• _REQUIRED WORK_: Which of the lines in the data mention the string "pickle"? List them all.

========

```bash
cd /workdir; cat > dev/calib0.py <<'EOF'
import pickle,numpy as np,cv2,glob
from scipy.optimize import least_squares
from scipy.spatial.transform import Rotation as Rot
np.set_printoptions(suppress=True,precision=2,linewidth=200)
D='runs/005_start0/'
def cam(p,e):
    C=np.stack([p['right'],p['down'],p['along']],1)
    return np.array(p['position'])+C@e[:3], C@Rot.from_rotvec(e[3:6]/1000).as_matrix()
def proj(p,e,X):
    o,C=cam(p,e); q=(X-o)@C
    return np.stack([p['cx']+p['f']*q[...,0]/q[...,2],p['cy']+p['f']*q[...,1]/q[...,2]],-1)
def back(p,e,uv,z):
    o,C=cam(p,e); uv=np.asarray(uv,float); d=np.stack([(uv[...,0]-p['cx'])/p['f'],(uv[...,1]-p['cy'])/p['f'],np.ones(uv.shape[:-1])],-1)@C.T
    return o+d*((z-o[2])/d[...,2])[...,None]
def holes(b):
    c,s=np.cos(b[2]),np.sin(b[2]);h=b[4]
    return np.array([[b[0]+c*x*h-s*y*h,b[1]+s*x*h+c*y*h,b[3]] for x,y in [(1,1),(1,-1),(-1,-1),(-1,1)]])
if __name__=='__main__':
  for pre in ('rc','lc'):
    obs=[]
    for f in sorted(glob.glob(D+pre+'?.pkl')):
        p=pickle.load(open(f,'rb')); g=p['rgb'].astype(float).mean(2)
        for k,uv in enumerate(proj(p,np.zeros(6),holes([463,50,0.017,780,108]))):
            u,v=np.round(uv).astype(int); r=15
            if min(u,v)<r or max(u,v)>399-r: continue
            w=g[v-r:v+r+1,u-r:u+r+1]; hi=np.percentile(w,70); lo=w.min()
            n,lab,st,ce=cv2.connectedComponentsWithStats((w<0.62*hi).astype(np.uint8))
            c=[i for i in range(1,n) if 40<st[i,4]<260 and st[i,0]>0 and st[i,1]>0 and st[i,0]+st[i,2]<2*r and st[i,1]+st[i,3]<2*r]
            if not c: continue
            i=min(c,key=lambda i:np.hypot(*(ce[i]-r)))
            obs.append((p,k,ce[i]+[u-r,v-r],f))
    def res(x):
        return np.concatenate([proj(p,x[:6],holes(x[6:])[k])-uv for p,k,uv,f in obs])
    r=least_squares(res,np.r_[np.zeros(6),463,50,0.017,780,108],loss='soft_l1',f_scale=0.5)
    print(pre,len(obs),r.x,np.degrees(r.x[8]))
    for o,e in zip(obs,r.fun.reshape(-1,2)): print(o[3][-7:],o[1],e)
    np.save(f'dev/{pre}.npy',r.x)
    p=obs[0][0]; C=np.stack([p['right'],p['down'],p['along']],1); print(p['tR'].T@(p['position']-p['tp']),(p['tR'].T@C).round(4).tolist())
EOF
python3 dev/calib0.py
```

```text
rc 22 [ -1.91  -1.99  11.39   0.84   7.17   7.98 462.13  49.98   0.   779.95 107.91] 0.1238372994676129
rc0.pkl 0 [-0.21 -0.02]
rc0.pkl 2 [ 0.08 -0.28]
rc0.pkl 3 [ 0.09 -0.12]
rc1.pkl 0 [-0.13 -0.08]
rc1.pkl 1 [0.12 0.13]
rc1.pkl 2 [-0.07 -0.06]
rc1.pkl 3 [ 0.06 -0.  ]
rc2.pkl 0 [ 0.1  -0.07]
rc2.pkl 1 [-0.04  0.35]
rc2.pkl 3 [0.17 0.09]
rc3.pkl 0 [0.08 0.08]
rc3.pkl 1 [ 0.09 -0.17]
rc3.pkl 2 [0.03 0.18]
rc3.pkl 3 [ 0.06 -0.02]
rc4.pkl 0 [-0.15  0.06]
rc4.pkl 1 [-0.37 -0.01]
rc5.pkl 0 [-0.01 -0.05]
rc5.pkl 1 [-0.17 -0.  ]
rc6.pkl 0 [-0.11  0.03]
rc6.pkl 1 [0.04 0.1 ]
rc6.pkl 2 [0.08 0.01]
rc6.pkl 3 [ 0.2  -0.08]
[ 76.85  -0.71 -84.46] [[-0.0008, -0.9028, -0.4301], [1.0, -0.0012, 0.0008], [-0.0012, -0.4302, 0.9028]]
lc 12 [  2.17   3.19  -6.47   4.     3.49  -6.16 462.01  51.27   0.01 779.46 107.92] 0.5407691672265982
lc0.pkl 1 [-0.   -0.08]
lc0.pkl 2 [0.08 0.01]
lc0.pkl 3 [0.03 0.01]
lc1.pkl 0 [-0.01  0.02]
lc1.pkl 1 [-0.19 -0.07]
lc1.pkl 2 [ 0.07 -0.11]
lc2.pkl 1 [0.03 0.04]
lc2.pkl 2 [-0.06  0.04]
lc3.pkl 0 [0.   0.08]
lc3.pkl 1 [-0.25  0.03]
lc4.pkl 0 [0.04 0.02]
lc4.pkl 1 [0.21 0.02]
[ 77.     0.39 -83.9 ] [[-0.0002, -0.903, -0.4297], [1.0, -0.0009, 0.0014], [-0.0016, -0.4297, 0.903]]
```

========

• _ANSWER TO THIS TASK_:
import pickle,numpy as np,cv2,glob
        p=pickle.load(open(f,'rb')); g=p['rgb'].astype(float).mean(2)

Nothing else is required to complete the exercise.